Saliendo de allí y contándole la emotiva escena a un amigo, me comentó en un inequívoco tono de temor que aquel abuelo había cometido una imprudencia, pues tal demostración de carantoñas podía dar a entender un desvío hacia otras arenas movedizas, hacia otras tendencias, confundiendo la visión. Solté mi enojo al oír tal desconfianza y no evité exponerle con cierto mal humor mi opinión sobre tan desequilibrada sentencia. De camino a casa me pregunté por qué la sociedad estaba remando contra corriente, y por qué hace que se quemen las ilusiones de acariciar abiertamente a un niño sin que caiga la sospecha, terrible sospecha, de la pederastia. Entiendo que hoy, y como está el patio, la precaución nunca es una acción que hayamos que lamentar, y que de ciertas cosas hay que huir y dejarlas de lado para que no nos afecten, pero no encaja en mi cabeza que esta sociedad nuestra mire con ojos turbios, se ponga nerviosa o le entre un alud de malos y equivocados pensamientos porque un abuelo, un amigo, un tío, prodigue arrumacos públicamente a estas maravillosas criaturas.
Sé que es una situación difícil, y también que es algo que no debería sorprenderme porque estas son hoy las reglas sociales y hay que saber evitar ciertas formas de comportamiento, pero creo que dar y recibir calor humano es perfectamente conciliable y no es de recibo exigir a los adultos una esterilidad emocional porque creo que el cobijo del amor, sea o no notoriamete, es tan necesario como el aire que respiramos.
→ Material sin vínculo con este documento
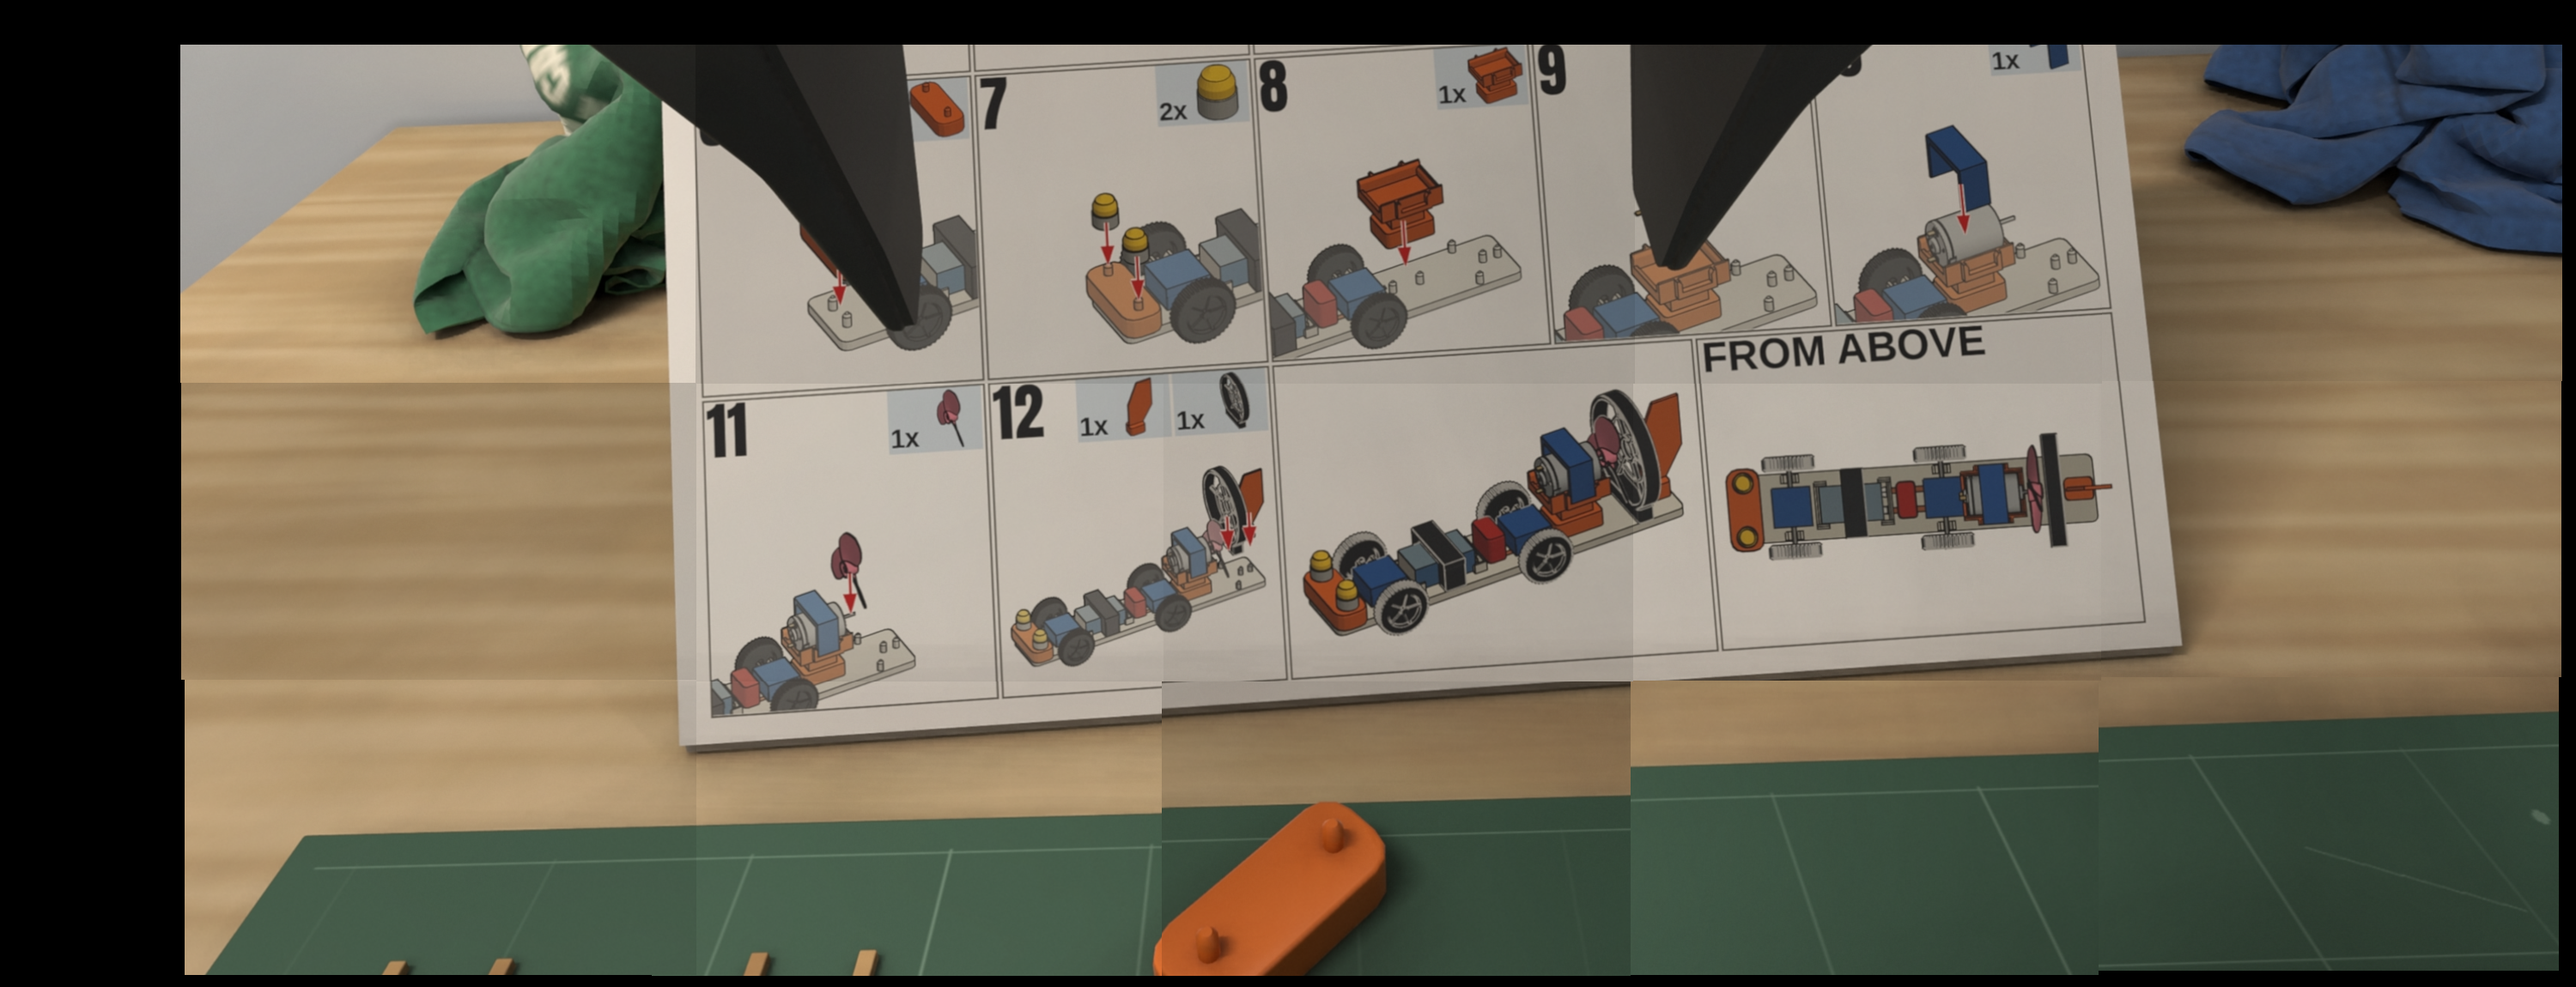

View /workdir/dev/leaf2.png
Y creo también que esta exigencia entristece y fatiga el organismo, perturbando de algún modo este maravilloso como difícil juego que es el vivir. La querencia pública a un niño se ha convertido hoy en el precipicio del miedo, y se ha apoderado de una sociedad que se ha sumergido con pesimismo en estos desatinados pensamientos, sin darse cuenta de que sin una demostración de amor no somos nadie. Qué pena, penita, pena…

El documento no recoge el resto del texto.